Before last season, Callahan told Hill he was ready to pass on that protection role to him in '24 and Hill spent all of '23 hoarding whatever he could get his hands on.

"All the work he did, categorized it and put things together just coming up with the plan. All of that came from him," Hill says.

Hill and Pitcher learned so well that they now jointly prepare the protections. And Hill, just three years into the pro pass game, presents it every week to an offense that is protecting for a guy having one of the best years an NFL quarterback has ever had.

Which does spawn some unique challenges Sunday.

"He knows the holes. He knows the cracks in the protection. He knows what to do," Hill says.

What Callahan did, Hill believes, is be generous with his generosity. During one of those many sojourns into Callahan's office ("The door was always open"), he might say to Hill, "When you're in this job one day, don't make the same mistake I did here," or, "When you're an offensive coordinator, try this."

"He was also making a note to himself when he said something like that," Hill says. "I say it to the players. 'When you're coaching one day, don't forget to say X, Y, Z.' He used it in staff and skill meetings. He used it with all the coaches. That's how he talked to us. I thought that was pretty cool."

The one thing about a tree, it has more than one branch and Taylor's got plenty set to blossom.

Defensive coordinator Lou Anarumo has interviewed for some head coaching jobs. Special teams coordinator Darrin Simmons' quarter of a century in the league makes him well qualified. Pitcher could have gone elsewhere to be a coordinator but stayed with Joe Burrow.

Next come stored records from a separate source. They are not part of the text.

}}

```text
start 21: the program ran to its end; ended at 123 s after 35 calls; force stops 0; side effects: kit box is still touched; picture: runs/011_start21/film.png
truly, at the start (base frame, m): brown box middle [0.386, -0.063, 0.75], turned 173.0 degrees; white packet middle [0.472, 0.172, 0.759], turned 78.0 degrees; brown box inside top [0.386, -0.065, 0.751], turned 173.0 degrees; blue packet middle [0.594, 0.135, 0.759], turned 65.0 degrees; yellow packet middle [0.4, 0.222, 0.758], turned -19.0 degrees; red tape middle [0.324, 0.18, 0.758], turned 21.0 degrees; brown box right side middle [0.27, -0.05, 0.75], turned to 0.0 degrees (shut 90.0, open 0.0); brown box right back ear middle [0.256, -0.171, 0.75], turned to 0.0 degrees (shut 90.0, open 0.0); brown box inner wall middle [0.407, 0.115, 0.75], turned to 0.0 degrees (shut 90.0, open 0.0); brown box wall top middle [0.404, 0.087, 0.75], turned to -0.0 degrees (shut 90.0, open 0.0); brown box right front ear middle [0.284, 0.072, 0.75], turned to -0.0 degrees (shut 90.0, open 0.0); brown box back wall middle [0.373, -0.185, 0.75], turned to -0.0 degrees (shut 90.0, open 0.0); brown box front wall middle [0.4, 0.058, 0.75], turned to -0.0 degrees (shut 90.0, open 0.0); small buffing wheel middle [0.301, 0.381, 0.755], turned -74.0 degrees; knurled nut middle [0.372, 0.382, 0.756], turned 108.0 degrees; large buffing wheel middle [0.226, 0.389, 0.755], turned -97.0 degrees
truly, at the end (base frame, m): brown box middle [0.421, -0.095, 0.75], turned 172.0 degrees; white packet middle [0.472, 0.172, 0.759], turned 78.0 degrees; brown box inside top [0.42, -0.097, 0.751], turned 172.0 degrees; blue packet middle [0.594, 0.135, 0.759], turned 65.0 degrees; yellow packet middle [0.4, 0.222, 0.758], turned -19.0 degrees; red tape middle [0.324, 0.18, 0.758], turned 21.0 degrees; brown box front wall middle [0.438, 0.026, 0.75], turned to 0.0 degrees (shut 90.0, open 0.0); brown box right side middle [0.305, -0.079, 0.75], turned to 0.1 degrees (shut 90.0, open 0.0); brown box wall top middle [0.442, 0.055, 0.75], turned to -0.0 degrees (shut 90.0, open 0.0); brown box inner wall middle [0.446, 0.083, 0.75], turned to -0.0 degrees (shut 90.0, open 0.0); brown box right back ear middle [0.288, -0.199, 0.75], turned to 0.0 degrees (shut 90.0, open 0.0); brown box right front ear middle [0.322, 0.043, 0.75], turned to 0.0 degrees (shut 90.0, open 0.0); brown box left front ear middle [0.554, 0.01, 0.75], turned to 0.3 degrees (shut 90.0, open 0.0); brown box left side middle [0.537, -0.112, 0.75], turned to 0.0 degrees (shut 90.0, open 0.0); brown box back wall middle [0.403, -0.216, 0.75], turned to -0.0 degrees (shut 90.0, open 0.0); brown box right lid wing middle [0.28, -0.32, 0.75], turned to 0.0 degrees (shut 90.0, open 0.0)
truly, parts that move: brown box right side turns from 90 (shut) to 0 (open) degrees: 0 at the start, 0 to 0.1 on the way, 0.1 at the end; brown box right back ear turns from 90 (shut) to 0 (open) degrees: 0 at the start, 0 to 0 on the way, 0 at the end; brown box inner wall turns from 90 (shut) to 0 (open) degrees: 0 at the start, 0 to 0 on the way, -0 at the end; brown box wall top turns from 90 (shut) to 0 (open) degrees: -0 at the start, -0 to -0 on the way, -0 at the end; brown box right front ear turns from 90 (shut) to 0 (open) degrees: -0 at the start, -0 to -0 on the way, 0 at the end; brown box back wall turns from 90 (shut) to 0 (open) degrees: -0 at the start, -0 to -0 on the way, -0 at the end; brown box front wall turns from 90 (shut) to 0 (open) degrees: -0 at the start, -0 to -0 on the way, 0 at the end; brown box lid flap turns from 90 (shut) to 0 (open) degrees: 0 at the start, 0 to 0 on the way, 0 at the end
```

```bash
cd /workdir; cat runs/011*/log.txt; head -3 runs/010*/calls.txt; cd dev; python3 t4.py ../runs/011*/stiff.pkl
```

What Troy Walters has done with the wide receivers is eye-catching. Offensive line coach and run game coordinator Frank Pollack has played and coached in the league since the '90s. Tight ends coach James Casey, another former player, always draws raves from coaches and players alike immersed in a position so entwined in both run and pass.

And the list doesn't stop there.

Hill says he's been inspired by Callahan's move to the corner office.

"Him getting that job, it really hit close to home," Hill says. "Watching someone you work next door to, share a wall with, him giving everything he gave me as far as knowledge and then he's going off to be a head coach, that's encouraging to me. I feel like I can be that one day."

Down in Nashville, it is surprising no one that Callahan is still being generous and transparent despite getting rocked in a typically difficult rookie year as a head coach. Asked about the emergence of second-year Bengals running back Chase Brown, one of the last skill Bengals he helped draft, Callahan made sure he mentioned Hill as Brown goes into Sunday's game as one of 22 players with 1,000 scrimmage yards.

"He's kind of turned into everything that initially we had hoped he would. You see his explosiveness, his ability to create yards after catch and yards after contact," Callahan says. "I was really excited about what he could become. And Justin Hill, who I'm still very close to, has done a great job and they've done a great job using him in the scheme and finding ways to make him effective.

"They've found a lot of cool ways to get the ball in his hands and he's impacted the offense quite a bit and used all the things that I was hopeful when we took him. And I think that's a nice tip of the cap to Justin and those guys on offense to find ways to do that."

On a Thursday night, as the pizza was still hot and they were waiting on the wings, Hill, who has moved offices, pondered the protections Callahan taught so well.

"We'll do what we do," Hill says, "and they'll do what they do."